The bottom line under PURPA is that, unless Congress intervenes, it seems that FERC will apply the D.C. Circuit's interpretation of "power production capacity" moving forward. More broadly, Broadview Solar suggests that the D.C. Circuit may choose to interpret statutes on its own rather than apply another form of deference (such as Skidmore deference). This type of appellate review likely limits the agency's ability to re-interpret their statutory authority. Once an issue of statutory interpretation is litigated, and a court reaches a determination on the "best reading" of the statute, the agency will likely apply this reading moving forward.

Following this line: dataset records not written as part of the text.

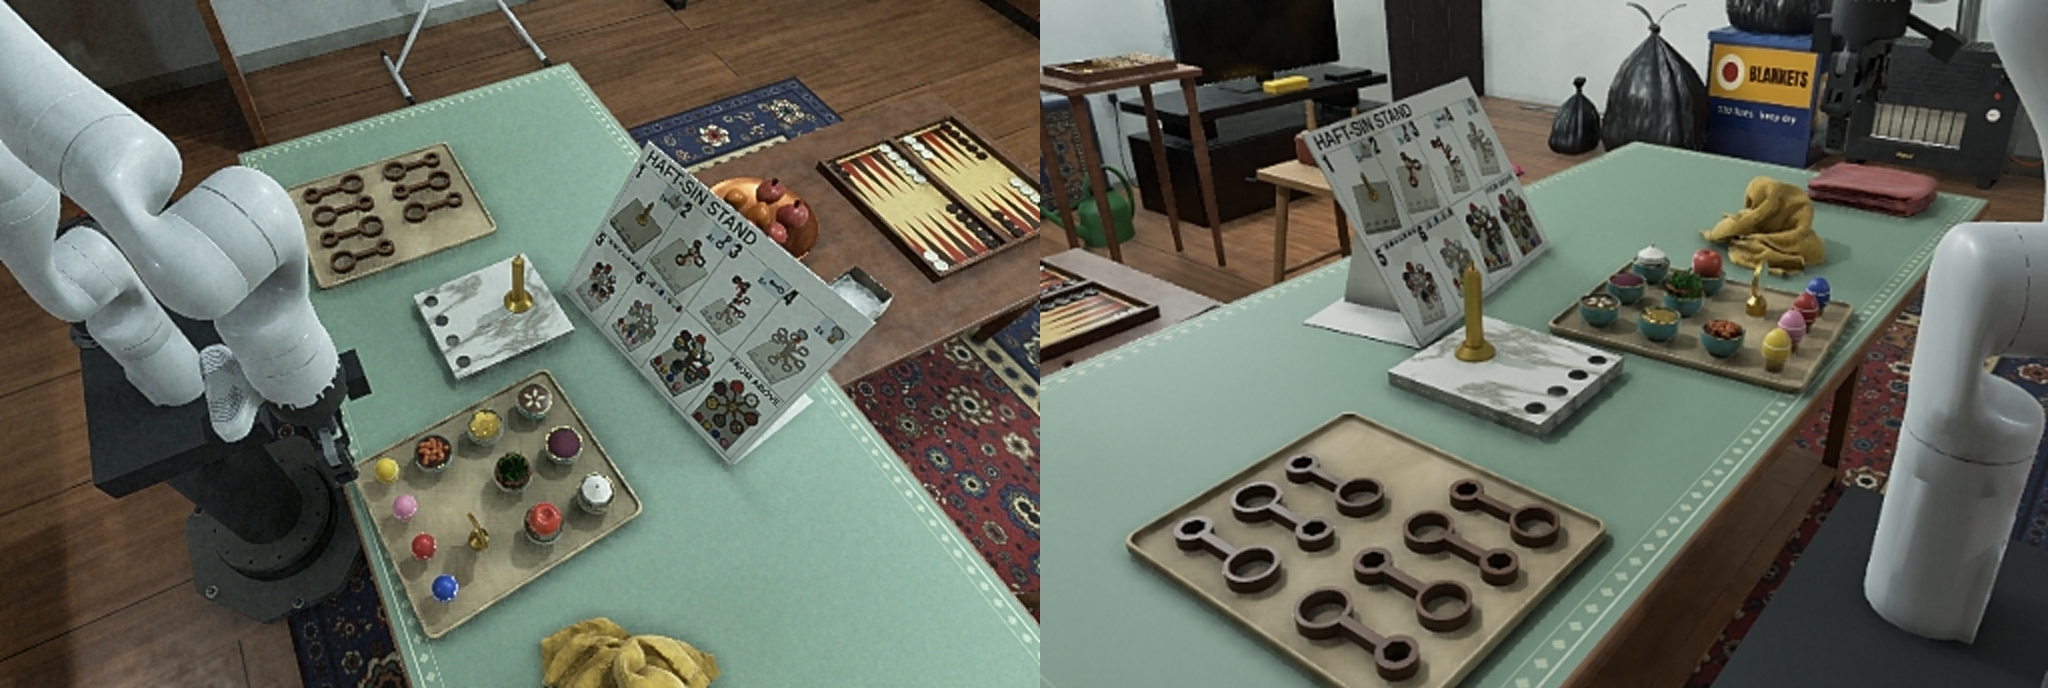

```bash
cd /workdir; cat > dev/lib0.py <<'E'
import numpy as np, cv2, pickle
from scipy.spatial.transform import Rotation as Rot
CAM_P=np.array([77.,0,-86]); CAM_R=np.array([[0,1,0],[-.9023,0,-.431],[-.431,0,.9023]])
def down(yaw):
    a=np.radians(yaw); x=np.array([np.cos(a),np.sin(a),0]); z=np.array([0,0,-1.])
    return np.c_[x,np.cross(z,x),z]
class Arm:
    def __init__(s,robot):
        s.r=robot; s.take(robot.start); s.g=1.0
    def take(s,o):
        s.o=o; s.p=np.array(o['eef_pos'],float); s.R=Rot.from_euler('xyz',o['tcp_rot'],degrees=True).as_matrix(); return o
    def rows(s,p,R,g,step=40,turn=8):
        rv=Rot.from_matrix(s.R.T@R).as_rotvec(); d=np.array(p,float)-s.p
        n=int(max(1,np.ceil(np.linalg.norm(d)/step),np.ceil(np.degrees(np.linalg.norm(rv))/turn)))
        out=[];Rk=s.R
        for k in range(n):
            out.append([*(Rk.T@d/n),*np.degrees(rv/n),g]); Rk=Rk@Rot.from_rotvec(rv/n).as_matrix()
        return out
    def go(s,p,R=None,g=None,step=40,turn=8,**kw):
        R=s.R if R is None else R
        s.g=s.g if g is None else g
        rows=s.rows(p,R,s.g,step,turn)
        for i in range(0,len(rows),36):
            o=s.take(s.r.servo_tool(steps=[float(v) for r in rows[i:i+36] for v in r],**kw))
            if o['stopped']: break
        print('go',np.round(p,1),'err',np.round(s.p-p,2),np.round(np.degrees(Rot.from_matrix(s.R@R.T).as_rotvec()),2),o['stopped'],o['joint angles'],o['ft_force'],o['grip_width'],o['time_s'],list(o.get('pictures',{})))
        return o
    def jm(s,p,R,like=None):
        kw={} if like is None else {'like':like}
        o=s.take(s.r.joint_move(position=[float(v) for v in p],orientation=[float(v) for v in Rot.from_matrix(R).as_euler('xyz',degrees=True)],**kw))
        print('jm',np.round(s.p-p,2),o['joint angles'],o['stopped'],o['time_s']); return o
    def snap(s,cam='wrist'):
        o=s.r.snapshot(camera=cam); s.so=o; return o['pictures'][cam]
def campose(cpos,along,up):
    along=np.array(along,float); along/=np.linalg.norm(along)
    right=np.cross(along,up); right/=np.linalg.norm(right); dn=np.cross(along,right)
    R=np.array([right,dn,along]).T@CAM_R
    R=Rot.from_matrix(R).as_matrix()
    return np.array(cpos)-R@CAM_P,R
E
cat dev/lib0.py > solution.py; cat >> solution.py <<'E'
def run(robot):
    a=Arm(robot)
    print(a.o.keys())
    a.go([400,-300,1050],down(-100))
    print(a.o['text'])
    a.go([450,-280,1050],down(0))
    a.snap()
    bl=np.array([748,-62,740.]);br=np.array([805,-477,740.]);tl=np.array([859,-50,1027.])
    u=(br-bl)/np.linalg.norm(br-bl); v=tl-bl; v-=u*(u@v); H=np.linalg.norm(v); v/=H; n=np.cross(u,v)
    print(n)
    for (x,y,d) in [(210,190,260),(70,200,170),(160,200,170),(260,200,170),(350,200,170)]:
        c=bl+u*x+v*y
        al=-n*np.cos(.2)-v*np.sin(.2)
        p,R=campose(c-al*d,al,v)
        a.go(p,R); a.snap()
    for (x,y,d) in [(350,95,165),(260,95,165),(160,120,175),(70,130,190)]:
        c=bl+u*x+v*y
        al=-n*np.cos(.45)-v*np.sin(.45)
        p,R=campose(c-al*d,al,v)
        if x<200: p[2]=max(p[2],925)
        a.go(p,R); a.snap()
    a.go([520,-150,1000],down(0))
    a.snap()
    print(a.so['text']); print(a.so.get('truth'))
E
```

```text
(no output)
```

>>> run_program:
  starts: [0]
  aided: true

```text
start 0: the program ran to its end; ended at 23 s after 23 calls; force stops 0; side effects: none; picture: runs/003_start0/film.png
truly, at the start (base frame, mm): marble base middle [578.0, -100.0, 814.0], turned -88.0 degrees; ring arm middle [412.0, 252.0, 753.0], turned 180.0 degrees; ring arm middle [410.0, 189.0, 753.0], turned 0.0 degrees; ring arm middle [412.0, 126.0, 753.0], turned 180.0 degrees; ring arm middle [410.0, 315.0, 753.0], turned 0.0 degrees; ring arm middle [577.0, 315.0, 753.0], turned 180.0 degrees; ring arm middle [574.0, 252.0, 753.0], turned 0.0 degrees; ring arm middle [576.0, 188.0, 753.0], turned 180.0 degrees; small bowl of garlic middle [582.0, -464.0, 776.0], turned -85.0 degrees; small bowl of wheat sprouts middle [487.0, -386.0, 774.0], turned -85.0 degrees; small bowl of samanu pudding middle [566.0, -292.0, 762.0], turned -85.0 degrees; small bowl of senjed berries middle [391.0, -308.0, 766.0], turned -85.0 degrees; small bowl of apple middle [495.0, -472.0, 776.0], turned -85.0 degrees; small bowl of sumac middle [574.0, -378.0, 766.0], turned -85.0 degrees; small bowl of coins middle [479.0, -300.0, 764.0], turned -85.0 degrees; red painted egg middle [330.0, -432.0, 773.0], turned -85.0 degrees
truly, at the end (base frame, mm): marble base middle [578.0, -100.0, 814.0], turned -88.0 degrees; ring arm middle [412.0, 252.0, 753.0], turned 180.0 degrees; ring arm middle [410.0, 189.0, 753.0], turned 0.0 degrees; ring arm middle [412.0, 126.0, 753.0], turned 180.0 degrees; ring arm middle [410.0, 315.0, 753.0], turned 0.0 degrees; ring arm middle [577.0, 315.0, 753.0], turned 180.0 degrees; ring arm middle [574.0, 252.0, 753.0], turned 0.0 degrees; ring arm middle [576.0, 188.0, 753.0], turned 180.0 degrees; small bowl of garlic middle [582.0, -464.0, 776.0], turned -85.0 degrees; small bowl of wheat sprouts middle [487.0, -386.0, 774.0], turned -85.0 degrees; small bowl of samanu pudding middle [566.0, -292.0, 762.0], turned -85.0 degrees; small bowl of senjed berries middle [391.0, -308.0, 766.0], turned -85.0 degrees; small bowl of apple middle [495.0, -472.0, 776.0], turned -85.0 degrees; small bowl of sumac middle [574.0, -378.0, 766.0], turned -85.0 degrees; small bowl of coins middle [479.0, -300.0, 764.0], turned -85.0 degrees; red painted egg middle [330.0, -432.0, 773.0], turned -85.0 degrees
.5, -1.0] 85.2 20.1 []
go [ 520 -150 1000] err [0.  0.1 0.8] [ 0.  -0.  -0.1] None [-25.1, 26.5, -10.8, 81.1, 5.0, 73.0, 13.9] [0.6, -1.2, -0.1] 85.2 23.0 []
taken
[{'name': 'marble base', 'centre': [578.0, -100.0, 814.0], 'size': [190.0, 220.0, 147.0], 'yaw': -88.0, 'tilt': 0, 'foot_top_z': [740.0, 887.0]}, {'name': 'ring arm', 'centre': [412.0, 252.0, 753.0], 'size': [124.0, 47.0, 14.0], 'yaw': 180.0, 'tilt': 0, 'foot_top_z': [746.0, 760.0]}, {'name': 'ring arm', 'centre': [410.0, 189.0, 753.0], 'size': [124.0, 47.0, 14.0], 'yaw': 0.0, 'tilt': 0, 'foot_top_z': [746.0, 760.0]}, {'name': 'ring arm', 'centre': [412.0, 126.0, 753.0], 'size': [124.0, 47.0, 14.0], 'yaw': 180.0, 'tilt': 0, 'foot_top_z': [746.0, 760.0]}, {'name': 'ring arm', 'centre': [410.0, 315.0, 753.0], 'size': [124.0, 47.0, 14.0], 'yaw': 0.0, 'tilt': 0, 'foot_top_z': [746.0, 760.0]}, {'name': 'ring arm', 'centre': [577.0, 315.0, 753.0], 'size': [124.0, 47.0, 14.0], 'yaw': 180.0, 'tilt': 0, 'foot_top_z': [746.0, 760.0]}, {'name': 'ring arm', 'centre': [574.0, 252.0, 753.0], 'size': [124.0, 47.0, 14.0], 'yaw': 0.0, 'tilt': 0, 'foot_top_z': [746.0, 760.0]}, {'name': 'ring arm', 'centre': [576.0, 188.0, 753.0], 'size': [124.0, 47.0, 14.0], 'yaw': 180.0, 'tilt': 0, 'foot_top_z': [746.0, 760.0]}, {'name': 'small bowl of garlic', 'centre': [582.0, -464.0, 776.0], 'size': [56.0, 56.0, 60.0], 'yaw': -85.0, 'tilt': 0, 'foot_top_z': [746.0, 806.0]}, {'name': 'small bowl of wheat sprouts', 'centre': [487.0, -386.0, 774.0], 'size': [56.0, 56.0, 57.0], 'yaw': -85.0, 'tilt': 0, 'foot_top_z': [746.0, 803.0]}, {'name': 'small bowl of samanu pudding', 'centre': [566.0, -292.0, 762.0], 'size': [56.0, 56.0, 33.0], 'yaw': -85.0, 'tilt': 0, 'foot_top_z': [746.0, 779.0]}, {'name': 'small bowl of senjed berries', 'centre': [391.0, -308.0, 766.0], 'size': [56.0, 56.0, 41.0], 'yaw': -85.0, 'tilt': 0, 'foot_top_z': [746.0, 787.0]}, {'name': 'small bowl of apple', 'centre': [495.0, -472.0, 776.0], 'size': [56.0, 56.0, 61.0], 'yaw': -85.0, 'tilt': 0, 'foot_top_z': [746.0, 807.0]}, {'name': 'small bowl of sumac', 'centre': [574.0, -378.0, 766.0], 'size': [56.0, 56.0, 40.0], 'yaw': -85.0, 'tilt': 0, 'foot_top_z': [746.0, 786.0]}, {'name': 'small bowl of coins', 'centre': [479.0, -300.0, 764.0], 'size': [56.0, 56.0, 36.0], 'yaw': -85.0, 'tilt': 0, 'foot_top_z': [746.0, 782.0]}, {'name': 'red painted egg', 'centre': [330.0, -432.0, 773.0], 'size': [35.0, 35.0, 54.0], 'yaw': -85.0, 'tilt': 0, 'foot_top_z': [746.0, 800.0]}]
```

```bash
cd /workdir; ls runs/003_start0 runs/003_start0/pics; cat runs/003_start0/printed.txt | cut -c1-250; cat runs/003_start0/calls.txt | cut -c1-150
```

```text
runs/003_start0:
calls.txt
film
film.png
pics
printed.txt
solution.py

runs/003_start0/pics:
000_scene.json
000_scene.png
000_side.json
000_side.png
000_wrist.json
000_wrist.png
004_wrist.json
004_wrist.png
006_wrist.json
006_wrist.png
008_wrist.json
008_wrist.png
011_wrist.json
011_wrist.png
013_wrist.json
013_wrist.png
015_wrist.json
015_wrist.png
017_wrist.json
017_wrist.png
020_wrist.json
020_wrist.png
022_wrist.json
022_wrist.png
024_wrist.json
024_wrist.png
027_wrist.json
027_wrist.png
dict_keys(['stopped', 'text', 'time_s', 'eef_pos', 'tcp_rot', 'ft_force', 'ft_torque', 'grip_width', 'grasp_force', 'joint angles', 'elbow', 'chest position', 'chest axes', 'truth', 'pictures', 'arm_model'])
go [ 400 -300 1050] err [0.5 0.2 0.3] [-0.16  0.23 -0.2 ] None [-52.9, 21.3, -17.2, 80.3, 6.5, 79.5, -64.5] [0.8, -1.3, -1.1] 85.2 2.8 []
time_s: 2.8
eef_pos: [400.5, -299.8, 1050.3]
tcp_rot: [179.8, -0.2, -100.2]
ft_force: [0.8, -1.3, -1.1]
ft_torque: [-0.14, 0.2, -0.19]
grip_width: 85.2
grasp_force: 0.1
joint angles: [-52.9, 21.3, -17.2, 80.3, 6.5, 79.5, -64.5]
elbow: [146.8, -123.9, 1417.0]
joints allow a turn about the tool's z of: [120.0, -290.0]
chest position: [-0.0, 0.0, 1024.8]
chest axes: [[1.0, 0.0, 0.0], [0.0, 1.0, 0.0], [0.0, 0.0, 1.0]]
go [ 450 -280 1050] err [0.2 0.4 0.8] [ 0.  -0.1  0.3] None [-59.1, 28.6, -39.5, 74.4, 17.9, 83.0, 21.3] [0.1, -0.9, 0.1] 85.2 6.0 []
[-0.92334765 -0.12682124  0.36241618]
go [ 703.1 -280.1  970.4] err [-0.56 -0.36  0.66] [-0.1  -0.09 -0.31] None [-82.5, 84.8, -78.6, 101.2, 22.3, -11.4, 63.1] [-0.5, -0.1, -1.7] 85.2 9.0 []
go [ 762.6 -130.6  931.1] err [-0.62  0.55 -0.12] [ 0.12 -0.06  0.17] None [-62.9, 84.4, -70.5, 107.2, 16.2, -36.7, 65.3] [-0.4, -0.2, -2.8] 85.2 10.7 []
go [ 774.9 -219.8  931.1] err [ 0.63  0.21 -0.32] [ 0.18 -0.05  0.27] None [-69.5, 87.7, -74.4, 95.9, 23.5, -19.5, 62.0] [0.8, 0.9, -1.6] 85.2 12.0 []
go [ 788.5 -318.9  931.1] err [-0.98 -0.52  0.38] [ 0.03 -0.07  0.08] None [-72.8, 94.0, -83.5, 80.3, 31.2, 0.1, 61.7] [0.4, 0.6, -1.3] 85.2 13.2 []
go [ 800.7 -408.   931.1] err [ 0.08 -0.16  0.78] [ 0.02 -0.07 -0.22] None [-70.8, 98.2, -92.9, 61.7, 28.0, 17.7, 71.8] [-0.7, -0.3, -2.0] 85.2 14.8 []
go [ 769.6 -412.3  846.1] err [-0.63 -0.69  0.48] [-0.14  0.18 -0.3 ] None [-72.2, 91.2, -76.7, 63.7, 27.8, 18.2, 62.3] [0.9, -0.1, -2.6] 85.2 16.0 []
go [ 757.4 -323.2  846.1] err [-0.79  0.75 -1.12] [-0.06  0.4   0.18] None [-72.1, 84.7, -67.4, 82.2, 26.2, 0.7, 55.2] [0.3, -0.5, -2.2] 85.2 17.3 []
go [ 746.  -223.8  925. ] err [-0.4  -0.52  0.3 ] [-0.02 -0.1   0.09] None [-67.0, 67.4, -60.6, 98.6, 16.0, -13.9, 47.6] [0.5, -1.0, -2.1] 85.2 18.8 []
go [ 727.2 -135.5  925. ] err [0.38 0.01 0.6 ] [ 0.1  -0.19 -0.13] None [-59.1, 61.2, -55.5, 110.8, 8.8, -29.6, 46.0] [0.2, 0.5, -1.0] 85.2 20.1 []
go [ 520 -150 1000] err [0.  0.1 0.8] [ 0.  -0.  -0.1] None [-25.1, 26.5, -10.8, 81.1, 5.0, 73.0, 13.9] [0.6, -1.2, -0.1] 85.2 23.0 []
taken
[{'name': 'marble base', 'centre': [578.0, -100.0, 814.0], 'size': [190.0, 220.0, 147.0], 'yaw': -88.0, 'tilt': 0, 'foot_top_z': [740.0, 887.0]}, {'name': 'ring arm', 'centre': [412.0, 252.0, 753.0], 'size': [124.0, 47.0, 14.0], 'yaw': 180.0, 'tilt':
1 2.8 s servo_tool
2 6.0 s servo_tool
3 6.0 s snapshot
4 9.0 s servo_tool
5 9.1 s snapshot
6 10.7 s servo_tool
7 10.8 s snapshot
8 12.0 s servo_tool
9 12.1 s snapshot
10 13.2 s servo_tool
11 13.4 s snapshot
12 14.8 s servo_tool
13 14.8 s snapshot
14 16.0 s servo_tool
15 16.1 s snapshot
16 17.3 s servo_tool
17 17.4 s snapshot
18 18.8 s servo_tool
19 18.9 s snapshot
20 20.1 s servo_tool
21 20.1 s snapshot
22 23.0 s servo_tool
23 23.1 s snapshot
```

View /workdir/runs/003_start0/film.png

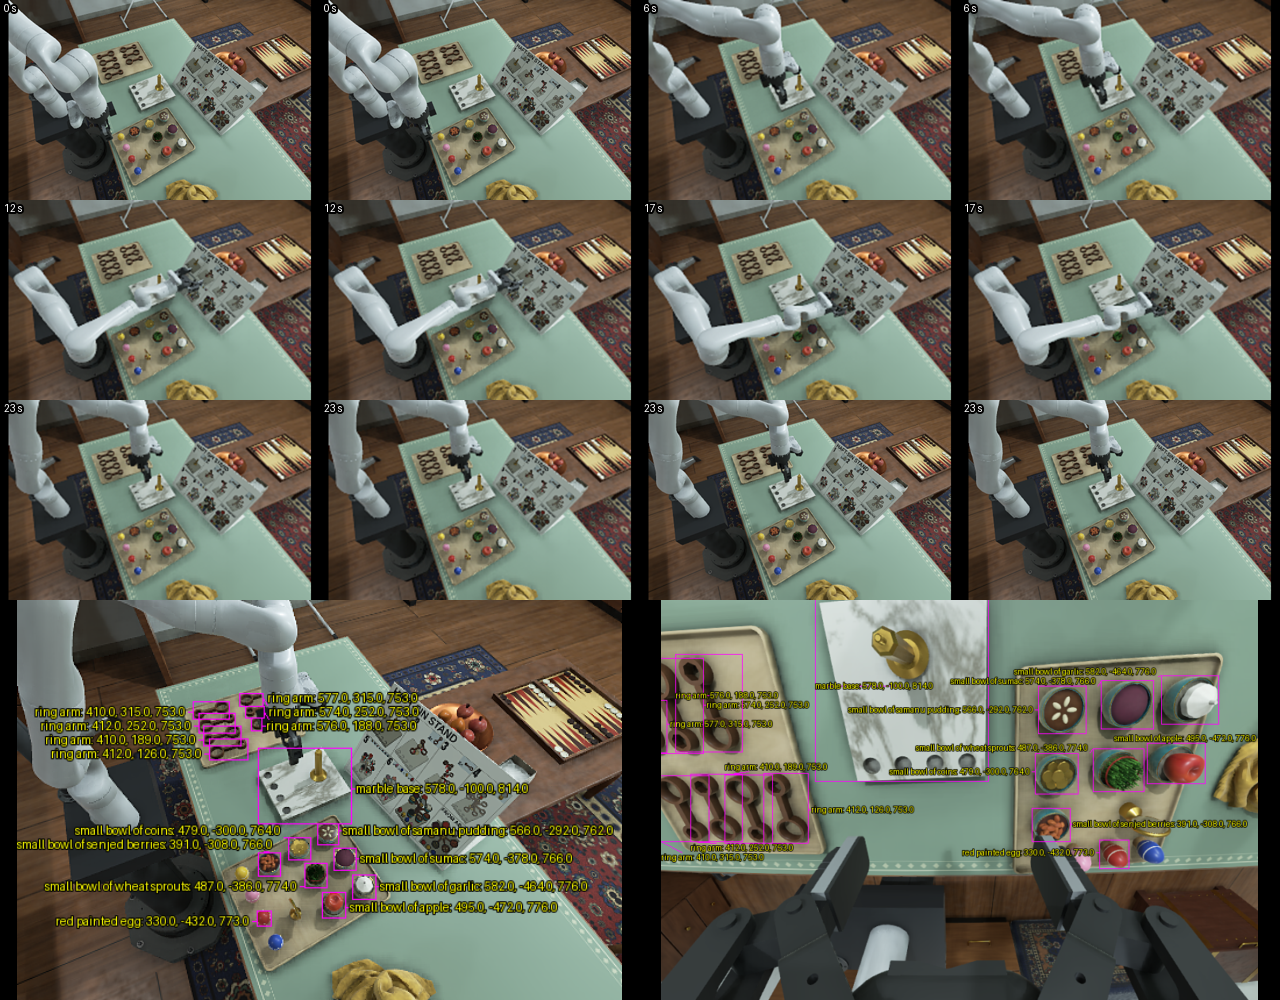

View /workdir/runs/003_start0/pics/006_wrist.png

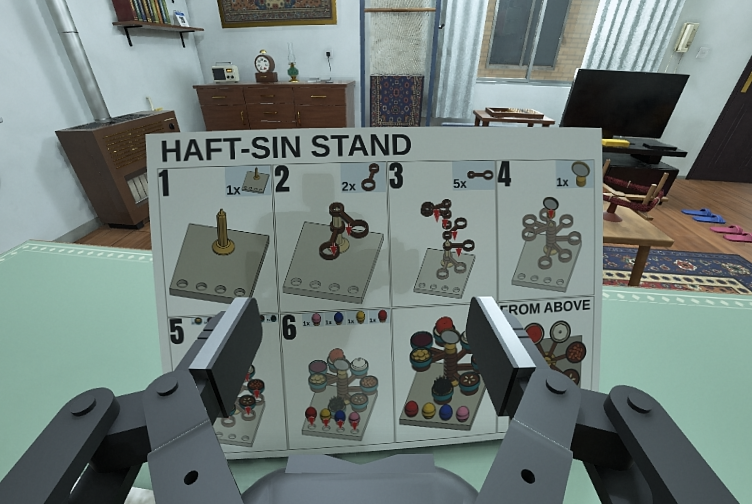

The period for filing a petition for rehearing or a petition for rehearing en banc in the Broadview Solar proceeding does not expire until Friday, October 24, 2025, which means that parties may still seek rehearing of the D.C. Circuit's decision. In proceedings that involve a U.S. agency, such petitions are not due until 45 days after judgment is entered by the court.
Footnotes
1. Solar Energy Indus. Ass'n v. FERC, No. 21-1126, 2025 WL 2599488 (D.C. Cir. Sept. 9, 2025).
2. 16 U.S.C. §§ 796(17), 824a-3; 18 C.F.R. § 292.204.
3. Occidental Geothermal, Inc., 17 FERC ¶ 61,231, at 61,445 (1981).
4. Solar Energy Indus. Ass'n v. FERC, 59 F.4th 1287 (D.C. Cir. 2023).
5. Supreme Court Order List, Certiorari—Summary Dispositions (July 2, 2024), https://www.supremecourt.gov/orders/courtorders/070224zor_2co3.pdf.
6. Solar Energy Indus. Ass'n, 2025 WL 2599488 at *1.